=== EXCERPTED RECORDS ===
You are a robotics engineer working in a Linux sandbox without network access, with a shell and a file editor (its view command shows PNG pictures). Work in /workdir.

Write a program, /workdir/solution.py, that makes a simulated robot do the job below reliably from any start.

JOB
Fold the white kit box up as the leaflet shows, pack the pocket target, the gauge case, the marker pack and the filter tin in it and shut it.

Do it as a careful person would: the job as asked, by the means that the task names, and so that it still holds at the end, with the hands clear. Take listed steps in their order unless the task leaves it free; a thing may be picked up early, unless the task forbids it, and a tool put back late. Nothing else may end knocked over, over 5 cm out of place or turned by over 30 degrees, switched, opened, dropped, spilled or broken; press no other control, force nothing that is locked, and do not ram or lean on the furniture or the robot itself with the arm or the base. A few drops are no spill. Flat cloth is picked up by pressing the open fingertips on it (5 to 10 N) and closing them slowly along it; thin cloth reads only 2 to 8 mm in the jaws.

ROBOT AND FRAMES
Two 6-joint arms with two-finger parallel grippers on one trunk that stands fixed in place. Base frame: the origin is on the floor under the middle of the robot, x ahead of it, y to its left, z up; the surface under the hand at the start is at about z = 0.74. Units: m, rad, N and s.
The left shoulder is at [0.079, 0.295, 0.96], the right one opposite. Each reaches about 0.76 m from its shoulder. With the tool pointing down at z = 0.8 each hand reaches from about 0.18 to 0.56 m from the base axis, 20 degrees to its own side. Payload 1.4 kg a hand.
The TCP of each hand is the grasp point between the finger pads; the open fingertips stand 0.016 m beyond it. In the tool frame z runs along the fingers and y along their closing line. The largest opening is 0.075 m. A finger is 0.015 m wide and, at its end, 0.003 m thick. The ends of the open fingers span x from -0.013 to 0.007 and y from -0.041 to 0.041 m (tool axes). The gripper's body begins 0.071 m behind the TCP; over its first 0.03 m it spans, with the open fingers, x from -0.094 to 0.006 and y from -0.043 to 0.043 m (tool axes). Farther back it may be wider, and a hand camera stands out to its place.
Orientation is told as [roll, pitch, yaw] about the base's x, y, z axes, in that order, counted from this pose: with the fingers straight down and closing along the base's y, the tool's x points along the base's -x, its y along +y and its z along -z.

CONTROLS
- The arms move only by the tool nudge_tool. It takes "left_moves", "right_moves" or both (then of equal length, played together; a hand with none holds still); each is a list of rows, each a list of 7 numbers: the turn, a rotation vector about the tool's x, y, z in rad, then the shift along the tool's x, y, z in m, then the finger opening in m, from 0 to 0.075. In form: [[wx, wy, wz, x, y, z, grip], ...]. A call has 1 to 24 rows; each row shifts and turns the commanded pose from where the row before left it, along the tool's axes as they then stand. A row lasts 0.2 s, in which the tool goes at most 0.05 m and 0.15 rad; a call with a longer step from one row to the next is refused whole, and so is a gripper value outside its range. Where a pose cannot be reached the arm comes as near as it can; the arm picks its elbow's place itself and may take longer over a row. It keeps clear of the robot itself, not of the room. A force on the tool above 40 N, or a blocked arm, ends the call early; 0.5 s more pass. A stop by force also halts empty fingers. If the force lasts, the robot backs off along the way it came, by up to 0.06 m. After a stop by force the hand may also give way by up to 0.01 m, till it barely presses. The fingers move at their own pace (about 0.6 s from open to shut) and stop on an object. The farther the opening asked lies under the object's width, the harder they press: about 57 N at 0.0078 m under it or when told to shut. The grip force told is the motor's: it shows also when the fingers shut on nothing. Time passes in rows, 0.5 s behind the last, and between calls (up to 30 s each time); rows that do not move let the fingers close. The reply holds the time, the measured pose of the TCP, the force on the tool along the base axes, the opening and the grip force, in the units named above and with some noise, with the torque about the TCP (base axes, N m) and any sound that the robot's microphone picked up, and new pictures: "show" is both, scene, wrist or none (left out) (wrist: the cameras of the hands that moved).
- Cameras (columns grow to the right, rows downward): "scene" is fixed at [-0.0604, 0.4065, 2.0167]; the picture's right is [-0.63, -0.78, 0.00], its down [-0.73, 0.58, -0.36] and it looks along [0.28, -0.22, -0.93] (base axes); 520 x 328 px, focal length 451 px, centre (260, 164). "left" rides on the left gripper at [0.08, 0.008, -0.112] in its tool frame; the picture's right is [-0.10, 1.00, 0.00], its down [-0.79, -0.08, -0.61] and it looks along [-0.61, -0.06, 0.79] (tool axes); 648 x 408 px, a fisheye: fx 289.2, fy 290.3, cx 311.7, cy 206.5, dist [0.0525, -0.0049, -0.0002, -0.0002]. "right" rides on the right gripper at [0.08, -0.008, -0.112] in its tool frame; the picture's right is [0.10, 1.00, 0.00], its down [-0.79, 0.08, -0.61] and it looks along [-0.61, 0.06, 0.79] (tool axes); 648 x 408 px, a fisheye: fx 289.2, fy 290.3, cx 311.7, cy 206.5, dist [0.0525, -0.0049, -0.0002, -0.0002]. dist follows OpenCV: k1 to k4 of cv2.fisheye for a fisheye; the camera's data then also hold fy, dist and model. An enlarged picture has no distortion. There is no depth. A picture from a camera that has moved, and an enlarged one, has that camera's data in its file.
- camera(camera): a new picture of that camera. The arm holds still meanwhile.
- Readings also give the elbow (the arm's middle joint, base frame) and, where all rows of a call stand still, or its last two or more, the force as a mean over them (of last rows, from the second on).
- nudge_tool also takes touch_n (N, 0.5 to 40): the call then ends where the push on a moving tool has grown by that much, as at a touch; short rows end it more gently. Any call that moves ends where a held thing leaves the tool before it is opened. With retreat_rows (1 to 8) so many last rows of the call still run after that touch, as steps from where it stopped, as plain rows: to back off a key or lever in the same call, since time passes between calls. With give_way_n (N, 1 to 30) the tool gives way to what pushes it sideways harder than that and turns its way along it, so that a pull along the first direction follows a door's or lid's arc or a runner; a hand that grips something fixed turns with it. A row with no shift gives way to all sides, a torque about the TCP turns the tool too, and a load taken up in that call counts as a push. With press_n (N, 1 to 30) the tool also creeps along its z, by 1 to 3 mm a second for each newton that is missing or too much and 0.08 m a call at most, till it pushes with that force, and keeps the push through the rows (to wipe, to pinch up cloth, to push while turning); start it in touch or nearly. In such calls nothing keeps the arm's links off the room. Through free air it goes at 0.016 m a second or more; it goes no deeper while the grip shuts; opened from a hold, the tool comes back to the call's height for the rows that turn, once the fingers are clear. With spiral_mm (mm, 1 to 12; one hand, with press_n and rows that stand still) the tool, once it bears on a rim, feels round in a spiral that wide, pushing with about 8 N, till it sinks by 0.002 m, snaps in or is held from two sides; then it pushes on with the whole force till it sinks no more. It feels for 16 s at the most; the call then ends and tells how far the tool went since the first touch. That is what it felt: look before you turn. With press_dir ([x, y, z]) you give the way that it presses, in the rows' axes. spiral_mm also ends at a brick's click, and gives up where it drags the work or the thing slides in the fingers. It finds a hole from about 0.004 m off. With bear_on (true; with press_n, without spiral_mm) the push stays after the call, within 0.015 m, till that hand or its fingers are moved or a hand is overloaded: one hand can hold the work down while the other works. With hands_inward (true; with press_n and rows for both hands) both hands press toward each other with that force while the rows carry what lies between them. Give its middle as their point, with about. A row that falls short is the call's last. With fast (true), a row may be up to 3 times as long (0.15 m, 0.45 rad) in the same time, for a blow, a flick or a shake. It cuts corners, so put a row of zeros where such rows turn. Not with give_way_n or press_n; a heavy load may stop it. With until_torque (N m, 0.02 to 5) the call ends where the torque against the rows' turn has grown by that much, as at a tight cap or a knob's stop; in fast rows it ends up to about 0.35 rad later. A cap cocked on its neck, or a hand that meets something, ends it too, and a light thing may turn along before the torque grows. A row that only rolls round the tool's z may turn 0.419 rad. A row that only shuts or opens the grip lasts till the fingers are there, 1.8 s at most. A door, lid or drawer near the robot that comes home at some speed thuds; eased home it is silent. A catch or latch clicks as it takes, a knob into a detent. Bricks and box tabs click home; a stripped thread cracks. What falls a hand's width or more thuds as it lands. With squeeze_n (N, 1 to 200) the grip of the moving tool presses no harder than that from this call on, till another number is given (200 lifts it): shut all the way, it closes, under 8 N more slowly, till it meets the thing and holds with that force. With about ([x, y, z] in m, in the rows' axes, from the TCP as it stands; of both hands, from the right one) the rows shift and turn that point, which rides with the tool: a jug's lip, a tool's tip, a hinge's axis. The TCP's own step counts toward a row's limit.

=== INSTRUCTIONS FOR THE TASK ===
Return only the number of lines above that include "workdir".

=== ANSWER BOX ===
2